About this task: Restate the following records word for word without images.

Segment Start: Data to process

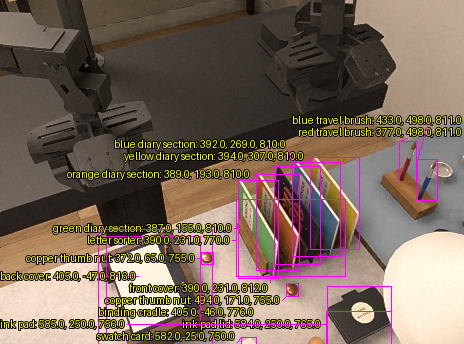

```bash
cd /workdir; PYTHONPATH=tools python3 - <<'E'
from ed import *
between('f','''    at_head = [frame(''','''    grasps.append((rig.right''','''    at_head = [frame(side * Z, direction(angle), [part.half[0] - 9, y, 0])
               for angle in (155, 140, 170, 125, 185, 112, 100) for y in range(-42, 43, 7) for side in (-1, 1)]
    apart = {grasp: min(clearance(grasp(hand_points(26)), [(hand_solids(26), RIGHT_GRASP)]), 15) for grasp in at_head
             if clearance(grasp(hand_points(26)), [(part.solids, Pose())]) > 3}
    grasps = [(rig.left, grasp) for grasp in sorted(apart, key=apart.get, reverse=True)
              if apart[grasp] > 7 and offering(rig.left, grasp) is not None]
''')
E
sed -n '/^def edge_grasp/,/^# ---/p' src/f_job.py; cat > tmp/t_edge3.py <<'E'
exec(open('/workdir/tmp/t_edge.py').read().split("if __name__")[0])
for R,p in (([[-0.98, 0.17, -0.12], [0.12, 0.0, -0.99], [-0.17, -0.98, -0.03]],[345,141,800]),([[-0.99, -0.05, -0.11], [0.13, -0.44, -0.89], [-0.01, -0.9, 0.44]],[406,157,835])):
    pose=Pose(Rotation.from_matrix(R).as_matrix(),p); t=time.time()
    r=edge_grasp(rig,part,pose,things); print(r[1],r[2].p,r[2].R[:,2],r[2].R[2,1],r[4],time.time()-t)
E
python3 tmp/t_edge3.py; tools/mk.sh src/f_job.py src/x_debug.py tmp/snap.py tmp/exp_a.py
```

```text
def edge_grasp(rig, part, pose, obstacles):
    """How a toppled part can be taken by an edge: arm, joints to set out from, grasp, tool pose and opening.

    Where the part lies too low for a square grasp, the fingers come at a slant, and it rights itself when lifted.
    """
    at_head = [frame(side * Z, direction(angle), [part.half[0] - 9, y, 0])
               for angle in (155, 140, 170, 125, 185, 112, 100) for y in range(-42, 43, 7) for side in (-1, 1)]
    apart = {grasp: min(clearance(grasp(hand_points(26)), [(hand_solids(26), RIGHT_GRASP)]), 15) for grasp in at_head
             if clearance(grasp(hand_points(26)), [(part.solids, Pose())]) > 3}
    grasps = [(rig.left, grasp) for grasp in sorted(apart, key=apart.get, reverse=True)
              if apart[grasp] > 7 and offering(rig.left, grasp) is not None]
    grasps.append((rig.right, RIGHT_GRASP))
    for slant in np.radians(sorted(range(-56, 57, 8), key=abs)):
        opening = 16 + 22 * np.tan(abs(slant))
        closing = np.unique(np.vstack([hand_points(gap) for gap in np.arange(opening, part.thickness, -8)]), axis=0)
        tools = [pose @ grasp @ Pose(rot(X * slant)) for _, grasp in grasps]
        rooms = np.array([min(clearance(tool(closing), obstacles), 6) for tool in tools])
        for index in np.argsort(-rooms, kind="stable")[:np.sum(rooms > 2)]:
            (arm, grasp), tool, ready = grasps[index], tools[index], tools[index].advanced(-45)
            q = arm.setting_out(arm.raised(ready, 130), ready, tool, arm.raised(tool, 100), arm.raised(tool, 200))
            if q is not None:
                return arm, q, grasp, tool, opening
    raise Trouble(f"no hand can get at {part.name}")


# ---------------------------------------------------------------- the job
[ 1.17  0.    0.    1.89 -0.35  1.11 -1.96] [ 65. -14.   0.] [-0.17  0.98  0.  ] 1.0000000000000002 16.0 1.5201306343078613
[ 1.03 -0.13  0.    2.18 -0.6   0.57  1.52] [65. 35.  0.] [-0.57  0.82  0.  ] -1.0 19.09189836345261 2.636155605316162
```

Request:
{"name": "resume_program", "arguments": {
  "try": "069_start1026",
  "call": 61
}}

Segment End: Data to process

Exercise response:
```bash
cd /workdir; PYTHONPATH=tools python3 - <<'E'
from ed import *
between('f','''    at_head = [frame(''','''    grasps.append((rig.right''','''    at_head = [frame(side * Z, direction(angle), [part.half[0] - 9, y, 0])
               for angle in (155, 140, 170, 125, 185, 112, 100) for y in range(-42, 43, 7) for side in (-1, 1)]
    apart = {grasp: min(clearance(grasp(hand_points(26)), [(hand_solids(26), RIGHT_GRASP)]), 15) for grasp in at_head
             if clearance(grasp(hand_points(26)), [(part.solids, Pose())]) > 3}
    grasps = [(rig.left, grasp) for grasp in sorted(apart, key=apart.get, reverse=True)
              if apart[grasp] > 7 and offering(rig.left, grasp) is not None]
''')
E
sed -n '/^def edge_grasp/,/^# ---/p' src/f_job.py; cat > tmp/t_edge3.py <<'E'
exec(open('/workdir/tmp/t_edge.py').read().split("if __name__")[0])
for R,p in (([[-0.98, 0.17, -0.12], [0.12, 0.0, -0.99], [-0.17, -0.98, -0.03]],[345,141,800]),([[-0.99, -0.05, -0.11], [0.13, -0.44, -0.89], [-0.01, -0.9, 0.44]],[406,157,835])):
    pose=Pose(Rotation.from_matrix(R).as_matrix(),p); t=time.time()
    r=edge_grasp(rig,part,pose,things); print(r[1],r[2].p,r[2].R[:,2],r[2].R[2,1],r[4],time.time()-t)
E
python3 tmp/t_edge3.py; tools/mk.sh src/f_job.py src/x_debug.py tmp/snap.py tmp/exp_a.py
```

```text
def edge_grasp(rig, part, pose, obstacles):
    """How a toppled part can be taken by an edge: arm, joints to set out from, grasp, tool pose and opening.

    Where the part lies too low for a square grasp, the fingers come at a slant, and it rights itself when lifted.
    """
    at_head = [frame(side * Z, direction(angle), [part.half[0] - 9, y, 0])
               for angle in (155, 140, 170, 125, 185, 112, 100) for y in range(-42, 43, 7) for side in (-1, 1)]
    apart = {grasp: min(clearance(grasp(hand_points(26)), [(hand_solids(26), RIGHT_GRASP)]), 15) for grasp in at_head
             if clearance(grasp(hand_points(26)), [(part.solids, Pose())]) > 3}
    grasps = [(rig.left, grasp) for grasp in sorted(apart, key=apart.get, reverse=True)
              if apart[grasp] > 7 and offering(rig.left, grasp) is not None]
    grasps.append((rig.right, RIGHT_GRASP))
    for slant in np.radians(sorted(range(-56, 57, 8), key=abs)):
        opening = 16 + 22 * np.tan(abs(slant))
        closing = np.unique(np.vstack([hand_points(gap) for gap in np.arange(opening, part.thickness, -8)]), axis=0)
        tools = [pose @ grasp @ Pose(rot(X * slant)) for _, grasp in grasps]
        rooms = np.array([min(clearance(tool(closing), obstacles), 6) for tool in tools])
        for index in np.argsort(-rooms, kind="stable")[:np.sum(rooms > 2)]:
            (arm, grasp), tool, ready = grasps[index], tools[index], tools[index].advanced(-45)
            q = arm.setting_out(arm.raised(ready, 130), ready, tool, arm.raised(tool, 100), arm.raised(tool, 200))
            if q is not None:
                return arm, q, grasp, tool, opening
    raise Trouble(f"no hand can get at {part.name}")


# ---------------------------------------------------------------- the job
[ 1.17  0.    0.    1.89 -0.35  1.11 -1.96] [ 65. -14.   0.] [-0.17  0.98  0.  ] 1.0000000000000002 16.0 1.5201306343078613
[ 1.03 -0.13  0.    2.18 -0.6   0.57  1.52] [65. 35.  0.] [-0.57  0.82  0.  ] -1.0 19.09189836345261 2.636155605316162
```

Request:
{"name": "resume_program", "arguments": {
  "try": "069_start1026",
  "call": 61
}}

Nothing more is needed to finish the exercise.